Tokens collateralized by other commodities
A handful of projects offer tokens backed by other types of commodities. In March 2022, Santander announced it was collaborating with Agrotoken, a tokenization platform for agro-commodities, with a view to creating loans secured by tokens, which in turn are backed by products such as soya beans, corn, or wheat. This allows producers the opportunity to access lines of credit backed by the sale of their grains. Santander claims this is the first time that agricultural products have been used to collateralize crypto-assets.
Renewable energy and carbon credits have also been of interest to token issuers. The Australian firm PowerLedger has developed a platform for trading renewable energy between providers, enterprises, and individuals. As part of its offering, it allows the trading of energy-backed tokens that can be redeemed for energy or fiat currencies.
KlimaDAO is a decentralized autonomous organization that aims to protect the environment via its KLIMA token, which is backed by carbon credits. KLIMA holders can stake the token in return for incentives. The aim is to gamify the carbon economy by incentivizing people to reduce their carbon consumption via KLIMA.
Diamonds are not traditionally considered a commodity due to a lack of uniformity among gems and a consequent lack of standardization in valuation systems and methodologies. However, Diamond Standard is a blockchain initiative that aims to standardize and commoditize the diamond industry through diamond-backed tokens. It uses physical coins embedded with a quantity of diamonds corresponding to a fixed value, which are recorded and tokenized on the Ethereum blockchain.
From an investment perspective, holding commodity-backed tokens is likely to come with very similar risks as holding the commodity itself. However, asset-backed tokens also share many of the same risks as fiat-backed stablecoins – a fact that is especially pertinent considering that the two biggest gold-backed tokens are issued by two of the largest stablecoin issuers, Paxos and Tether.
Any commodity-backed stablecoin comes with a degree of reserve risk. Investor due diligence should be carried out to determine how the reserves are stored and managed, and to ensure there are independent attestations as to the integrity of reserves. Commodity-backed tokens should always be backed one-to-one by the reserve asset.
Paxos issues regular reports from WithumSmith+Brown, an independent third-party accounting firm, which attests to the quantity of gold held in the Paxos Gold reserves. Tether’s XAUt reserves are audited by BDO.
While proof of reserves offers some guarantee that the issuing company is solvent, there may still be a degree of risk that the issuer could go out of business. Investors should also seek legal reassurance that they would have a valid claim on the underlying reserves in the event of any financial dispute affecting the issuer. Counterparty risk should also be considered to be a part of due diligence.
Regulatory and compliance risk
Commodity-backed tokens are likely to fall under the provisions of the EU’s upcoming “Markets in Crypto Assets” regulation (MiCA), which has a provision for asset-referenced tokens. Therefore, it is possible that commodity-backed stablecoins could be outlawed or heavily regulated in the future.

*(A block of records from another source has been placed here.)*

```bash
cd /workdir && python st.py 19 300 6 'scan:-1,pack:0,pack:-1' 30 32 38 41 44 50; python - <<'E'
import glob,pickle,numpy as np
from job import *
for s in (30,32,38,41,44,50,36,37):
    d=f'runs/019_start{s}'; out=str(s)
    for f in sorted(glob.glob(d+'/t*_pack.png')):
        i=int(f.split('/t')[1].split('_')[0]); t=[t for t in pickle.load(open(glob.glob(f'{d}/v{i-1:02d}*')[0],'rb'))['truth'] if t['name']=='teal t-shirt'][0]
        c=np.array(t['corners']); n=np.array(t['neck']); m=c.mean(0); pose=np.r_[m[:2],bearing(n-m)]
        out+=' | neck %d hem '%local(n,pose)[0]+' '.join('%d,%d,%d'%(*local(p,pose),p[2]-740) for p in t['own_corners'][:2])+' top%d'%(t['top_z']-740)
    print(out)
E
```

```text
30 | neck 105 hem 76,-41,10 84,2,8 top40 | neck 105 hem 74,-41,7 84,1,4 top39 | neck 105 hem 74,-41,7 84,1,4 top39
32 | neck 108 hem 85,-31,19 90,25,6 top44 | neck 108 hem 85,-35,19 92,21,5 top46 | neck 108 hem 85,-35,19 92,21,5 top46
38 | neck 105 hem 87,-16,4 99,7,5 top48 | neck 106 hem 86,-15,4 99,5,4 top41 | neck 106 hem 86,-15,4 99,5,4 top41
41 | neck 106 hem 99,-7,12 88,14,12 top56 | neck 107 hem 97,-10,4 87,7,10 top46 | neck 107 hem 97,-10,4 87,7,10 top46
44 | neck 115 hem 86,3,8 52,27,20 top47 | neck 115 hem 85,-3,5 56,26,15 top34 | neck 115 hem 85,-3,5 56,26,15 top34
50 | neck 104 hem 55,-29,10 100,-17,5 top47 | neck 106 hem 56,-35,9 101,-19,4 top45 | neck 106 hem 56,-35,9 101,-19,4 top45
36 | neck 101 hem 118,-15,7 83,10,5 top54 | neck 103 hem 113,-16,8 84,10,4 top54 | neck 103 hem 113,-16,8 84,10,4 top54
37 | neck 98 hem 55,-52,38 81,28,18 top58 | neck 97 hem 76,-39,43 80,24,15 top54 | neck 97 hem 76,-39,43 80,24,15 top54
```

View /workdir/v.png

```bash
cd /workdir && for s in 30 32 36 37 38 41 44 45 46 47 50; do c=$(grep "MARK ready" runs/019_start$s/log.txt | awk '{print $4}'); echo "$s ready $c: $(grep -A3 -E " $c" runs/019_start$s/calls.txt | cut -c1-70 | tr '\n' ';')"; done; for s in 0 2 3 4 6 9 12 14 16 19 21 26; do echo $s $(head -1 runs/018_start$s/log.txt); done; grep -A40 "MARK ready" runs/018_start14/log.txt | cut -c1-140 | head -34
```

However, given their relative market size compared to fiat-backed stablecoins, they are unlikely to be a primary target for regulators. Furthermore, commodity-backed assets that seek to coordinate market participants to achieve collective goals, such as reducing carbon emissions, could act as a balancing force against excessive regulation.
Given the relatively new and often experimental nature of these products, comprehensive due diligence to adequately assess AML, reserve, and counterparty risk will be paramount.